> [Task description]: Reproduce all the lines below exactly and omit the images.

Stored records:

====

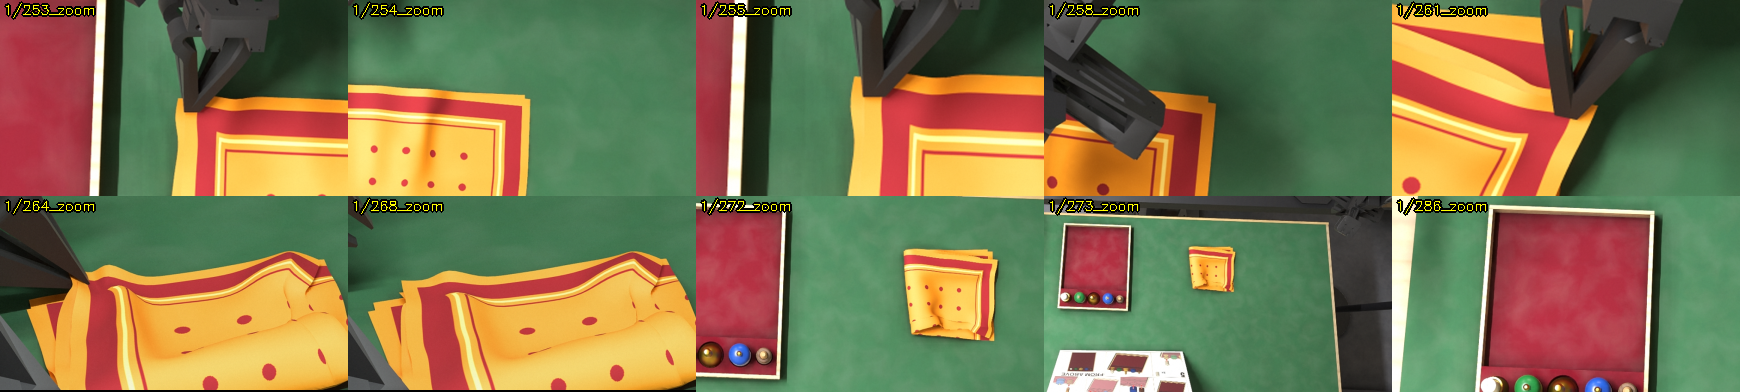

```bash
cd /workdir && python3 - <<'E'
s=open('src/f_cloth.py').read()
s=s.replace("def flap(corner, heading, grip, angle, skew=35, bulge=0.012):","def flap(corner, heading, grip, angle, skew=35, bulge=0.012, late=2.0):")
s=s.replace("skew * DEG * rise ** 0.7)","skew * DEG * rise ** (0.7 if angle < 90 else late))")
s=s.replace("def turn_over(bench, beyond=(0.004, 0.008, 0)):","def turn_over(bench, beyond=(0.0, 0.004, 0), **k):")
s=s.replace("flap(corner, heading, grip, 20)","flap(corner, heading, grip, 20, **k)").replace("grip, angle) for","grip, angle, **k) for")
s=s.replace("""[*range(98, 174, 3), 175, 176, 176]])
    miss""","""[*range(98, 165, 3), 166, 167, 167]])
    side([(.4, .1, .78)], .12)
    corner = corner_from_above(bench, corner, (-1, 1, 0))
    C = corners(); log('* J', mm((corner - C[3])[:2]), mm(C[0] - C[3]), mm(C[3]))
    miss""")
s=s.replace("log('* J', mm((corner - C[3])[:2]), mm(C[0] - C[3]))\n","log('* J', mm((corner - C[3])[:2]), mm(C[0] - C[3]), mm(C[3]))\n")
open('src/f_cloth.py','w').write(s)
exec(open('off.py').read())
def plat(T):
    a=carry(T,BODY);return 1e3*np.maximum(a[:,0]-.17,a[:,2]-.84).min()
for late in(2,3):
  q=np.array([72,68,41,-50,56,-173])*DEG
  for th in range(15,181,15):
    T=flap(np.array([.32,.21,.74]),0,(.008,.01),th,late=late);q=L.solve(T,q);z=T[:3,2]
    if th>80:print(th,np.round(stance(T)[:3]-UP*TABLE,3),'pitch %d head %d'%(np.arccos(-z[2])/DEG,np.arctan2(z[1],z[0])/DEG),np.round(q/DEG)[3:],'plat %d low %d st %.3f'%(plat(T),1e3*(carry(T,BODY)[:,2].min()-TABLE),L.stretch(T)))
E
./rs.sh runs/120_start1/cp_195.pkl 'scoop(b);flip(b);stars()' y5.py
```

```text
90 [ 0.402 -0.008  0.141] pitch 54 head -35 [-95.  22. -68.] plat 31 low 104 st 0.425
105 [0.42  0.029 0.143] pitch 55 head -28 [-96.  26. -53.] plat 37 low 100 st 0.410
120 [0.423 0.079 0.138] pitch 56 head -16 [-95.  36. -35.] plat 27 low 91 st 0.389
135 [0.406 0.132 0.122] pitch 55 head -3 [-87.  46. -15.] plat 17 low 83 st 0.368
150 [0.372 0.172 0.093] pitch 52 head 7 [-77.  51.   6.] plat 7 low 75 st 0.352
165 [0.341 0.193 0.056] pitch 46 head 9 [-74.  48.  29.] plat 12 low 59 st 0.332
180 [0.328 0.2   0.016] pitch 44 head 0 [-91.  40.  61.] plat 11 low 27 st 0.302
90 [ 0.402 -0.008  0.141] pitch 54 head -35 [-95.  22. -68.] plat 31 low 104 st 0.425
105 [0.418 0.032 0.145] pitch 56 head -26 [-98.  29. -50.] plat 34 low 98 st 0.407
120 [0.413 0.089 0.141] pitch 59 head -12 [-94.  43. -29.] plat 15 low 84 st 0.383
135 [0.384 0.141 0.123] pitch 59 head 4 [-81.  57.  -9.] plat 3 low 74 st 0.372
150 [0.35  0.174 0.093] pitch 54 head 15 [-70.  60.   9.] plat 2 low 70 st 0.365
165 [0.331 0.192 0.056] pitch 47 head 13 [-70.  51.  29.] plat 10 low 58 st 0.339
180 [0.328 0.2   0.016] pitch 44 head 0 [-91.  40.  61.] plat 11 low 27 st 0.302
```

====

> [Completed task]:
```bash
cd /workdir && python3 - <<'E'
s=open('src/f_cloth.py').read()
s=s.replace("def flap(corner, heading, grip, angle, skew=35, bulge=0.012):","def flap(corner, heading, grip, angle, skew=35, bulge=0.012, late=2.0):")
s=s.replace("skew * DEG * rise ** 0.7)","skew * DEG * rise ** (0.7 if angle < 90 else late))")
s=s.replace("def turn_over(bench, beyond=(0.004, 0.008, 0)):","def turn_over(bench, beyond=(0.0, 0.004, 0), **k):")
s=s.replace("flap(corner, heading, grip, 20)","flap(corner, heading, grip, 20, **k)").replace("grip, angle) for","grip, angle, **k) for")
s=s.replace("""[*range(98, 174, 3), 175, 176, 176]])
    miss""","""[*range(98, 165, 3), 166, 167, 167]])
    side([(.4, .1, .78)], .12)
    corner = corner_from_above(bench, corner, (-1, 1, 0))
    C = corners(); log('* J', mm((corner - C[3])[:2]), mm(C[0] - C[3]), mm(C[3]))
    miss""")
s=s.replace("log('* J', mm((corner - C[3])[:2]), mm(C[0] - C[3]))\n","log('* J', mm((corner - C[3])[:2]), mm(C[0] - C[3]), mm(C[3]))\n")
open('src/f_cloth.py','w').write(s)
exec(open('off.py').read())
def plat(T):
    a=carry(T,BODY);return 1e3*np.maximum(a[:,0]-.17,a[:,2]-.84).min()
for late in(2,3):
  q=np.array([72,68,41,-50,56,-173])*DEG
  for th in range(15,181,15):
    T=flap(np.array([.32,.21,.74]),0,(.008,.01),th,late=late);q=L.solve(T,q);z=T[:3,2]
    if th>80:print(th,np.round(stance(T)[:3]-UP*TABLE,3),'pitch %d head %d'%(np.arccos(-z[2])/DEG,np.arctan2(z[1],z[0])/DEG),np.round(q/DEG)[3:],'plat %d low %d st %.3f'%(plat(T),1e3*(carry(T,BODY)[:,2].min()-TABLE),L.stretch(T)))
E
./rs.sh runs/120_start1/cp_195.pkl 'scoop(b);flip(b);stars()' y5.py
```

```text
90 [ 0.402 -0.008  0.141] pitch 54 head -35 [-95.  22. -68.] plat 31 low 104 st 0.425
105 [0.42  0.029 0.143] pitch 55 head -28 [-96.  26. -53.] plat 37 low 100 st 0.410
120 [0.423 0.079 0.138] pitch 56 head -16 [-95.  36. -35.] plat 27 low 91 st 0.389
135 [0.406 0.132 0.122] pitch 55 head -3 [-87.  46. -15.] plat 17 low 83 st 0.368
150 [0.372 0.172 0.093] pitch 52 head 7 [-77.  51.   6.] plat 7 low 75 st 0.352
165 [0.341 0.193 0.056] pitch 46 head 9 [-74.  48.  29.] plat 12 low 59 st 0.332
180 [0.328 0.2   0.016] pitch 44 head 0 [-91.  40.  61.] plat 11 low 27 st 0.302
90 [ 0.402 -0.008  0.141] pitch 54 head -35 [-95.  22. -68.] plat 31 low 104 st 0.425
105 [0.418 0.032 0.145] pitch 56 head -26 [-98.  29. -50.] plat 34 low 98 st 0.407
120 [0.413 0.089 0.141] pitch 59 head -12 [-94.  43. -29.] plat 15 low 84 st 0.383
135 [0.384 0.141 0.123] pitch 59 head 4 [-81.  57.  -9.] plat 3 low 74 st 0.372
150 [0.35  0.174 0.093] pitch 54 head 15 [-70.  60.   9.] plat 2 low 70 st 0.365
165 [0.331 0.192 0.056] pitch 47 head 13 [-70.  51.  29.] plat 10 low 58 st 0.339
180 [0.328 0.2   0.016] pitch 44 head 0 [-91.  40.  61.] plat 11 low 27 st 0.302
```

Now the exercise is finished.